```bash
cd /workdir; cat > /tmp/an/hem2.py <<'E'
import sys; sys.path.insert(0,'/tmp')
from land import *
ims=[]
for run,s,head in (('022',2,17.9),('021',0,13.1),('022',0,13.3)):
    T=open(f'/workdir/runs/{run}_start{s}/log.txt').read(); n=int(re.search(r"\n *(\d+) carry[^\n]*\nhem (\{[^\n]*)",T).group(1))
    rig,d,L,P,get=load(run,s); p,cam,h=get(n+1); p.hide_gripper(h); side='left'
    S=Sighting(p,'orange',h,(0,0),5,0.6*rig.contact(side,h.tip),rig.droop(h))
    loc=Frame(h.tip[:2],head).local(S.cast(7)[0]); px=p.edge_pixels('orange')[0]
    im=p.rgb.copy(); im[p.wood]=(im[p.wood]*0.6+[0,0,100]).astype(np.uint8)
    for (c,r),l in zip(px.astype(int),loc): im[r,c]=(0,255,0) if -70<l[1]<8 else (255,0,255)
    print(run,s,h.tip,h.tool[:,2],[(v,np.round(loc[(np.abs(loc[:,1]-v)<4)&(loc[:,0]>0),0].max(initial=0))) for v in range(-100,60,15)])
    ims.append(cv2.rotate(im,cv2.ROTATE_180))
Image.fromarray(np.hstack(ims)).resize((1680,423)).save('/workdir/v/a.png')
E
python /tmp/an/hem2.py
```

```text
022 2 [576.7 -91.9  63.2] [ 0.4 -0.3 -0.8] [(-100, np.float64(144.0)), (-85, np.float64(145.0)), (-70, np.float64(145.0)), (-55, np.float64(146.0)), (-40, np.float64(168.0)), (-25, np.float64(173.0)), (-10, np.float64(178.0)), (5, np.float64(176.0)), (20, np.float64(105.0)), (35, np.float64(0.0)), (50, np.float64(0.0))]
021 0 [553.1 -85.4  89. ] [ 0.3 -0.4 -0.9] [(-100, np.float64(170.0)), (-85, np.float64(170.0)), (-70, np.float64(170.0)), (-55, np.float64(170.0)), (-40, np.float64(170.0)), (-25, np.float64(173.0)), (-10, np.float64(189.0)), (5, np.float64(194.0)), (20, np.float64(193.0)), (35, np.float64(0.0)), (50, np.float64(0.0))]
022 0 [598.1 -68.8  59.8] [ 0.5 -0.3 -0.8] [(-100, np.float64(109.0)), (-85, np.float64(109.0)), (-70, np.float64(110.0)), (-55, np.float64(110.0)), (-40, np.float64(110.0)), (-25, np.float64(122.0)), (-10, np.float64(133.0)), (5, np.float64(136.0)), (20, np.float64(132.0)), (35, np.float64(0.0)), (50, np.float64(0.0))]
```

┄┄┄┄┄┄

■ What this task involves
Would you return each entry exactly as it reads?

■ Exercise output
```bash
cd /workdir; cat > /tmp/an/hem2.py <<'E'
import sys; sys.path.insert(0,'/tmp')
from land import *
ims=[]
for run,s,head in (('022',2,17.9),('021',0,13.1),('022',0,13.3)):
    T=open(f'/workdir/runs/{run}_start{s}/log.txt').read(); n=int(re.search(r"\n *(\d+) carry[^\n]*\nhem (\{[^\n]*)",T).group(1))
    rig,d,L,P,get=load(run,s); p,cam,h=get(n+1); p.hide_gripper(h); side='left'
    S=Sighting(p,'orange',h,(0,0),5,0.6*rig.contact(side,h.tip),rig.droop(h))
    loc=Frame(h.tip[:2],head).local(S.cast(7)[0]); px=p.edge_pixels('orange')[0]
    im=p.rgb.copy(); im[p.wood]=(im[p.wood]*0.6+[0,0,100]).astype(np.uint8)
    for (c,r),l in zip(px.astype(int),loc): im[r,c]=(0,255,0) if -70<l[1]<8 else (255,0,255)
    print(run,s,h.tip,h.tool[:,2],[(v,np.round(loc[(np.abs(loc[:,1]-v)<4)&(loc[:,0]>0),0].max(initial=0))) for v in range(-100,60,15)])
    ims.append(cv2.rotate(im,cv2.ROTATE_180))
Image.fromarray(np.hstack(ims)).resize((1680,423)).save('/workdir/v/a.png')
E
python /tmp/an/hem2.py
```

```text
022 2 [576.7 -91.9  63.2] [ 0.4 -0.3 -0.8] [(-100, np.float64(144.0)), (-85, np.float64(145.0)), (-70, np.float64(145.0)), (-55, np.float64(146.0)), (-40, np.float64(168.0)), (-25, np.float64(173.0)), (-10, np.float64(178.0)), (5, np.float64(176.0)), (20, np.float64(105.0)), (35, np.float64(0.0)), (50, np.float64(0.0))]
021 0 [553.1 -85.4  89. ] [ 0.3 -0.4 -0.9] [(-100, np.float64(170.0)), (-85, np.float64(170.0)), (-70, np.float64(170.0)), (-55, np.float64(170.0)), (-40, np.float64(170.0)), (-25, np.float64(173.0)), (-10, np.float64(189.0)), (5, np.float64(194.0)), (20, np.float64(193.0)), (35, np.float64(0.0)), (50, np.float64(0.0))]
022 0 [598.1 -68.8  59.8] [ 0.5 -0.3 -0.8] [(-100, np.float64(109.0)), (-85, np.float64(109.0)), (-70, np.float64(110.0)), (-55, np.float64(110.0)), (-40, np.float64(110.0)), (-25, np.float64(122.0)), (-10, np.float64(133.0)), (5, np.float64(136.0)), (20, np.float64(132.0)), (35, np.float64(0.0)), (50, np.float64(0.0))]
```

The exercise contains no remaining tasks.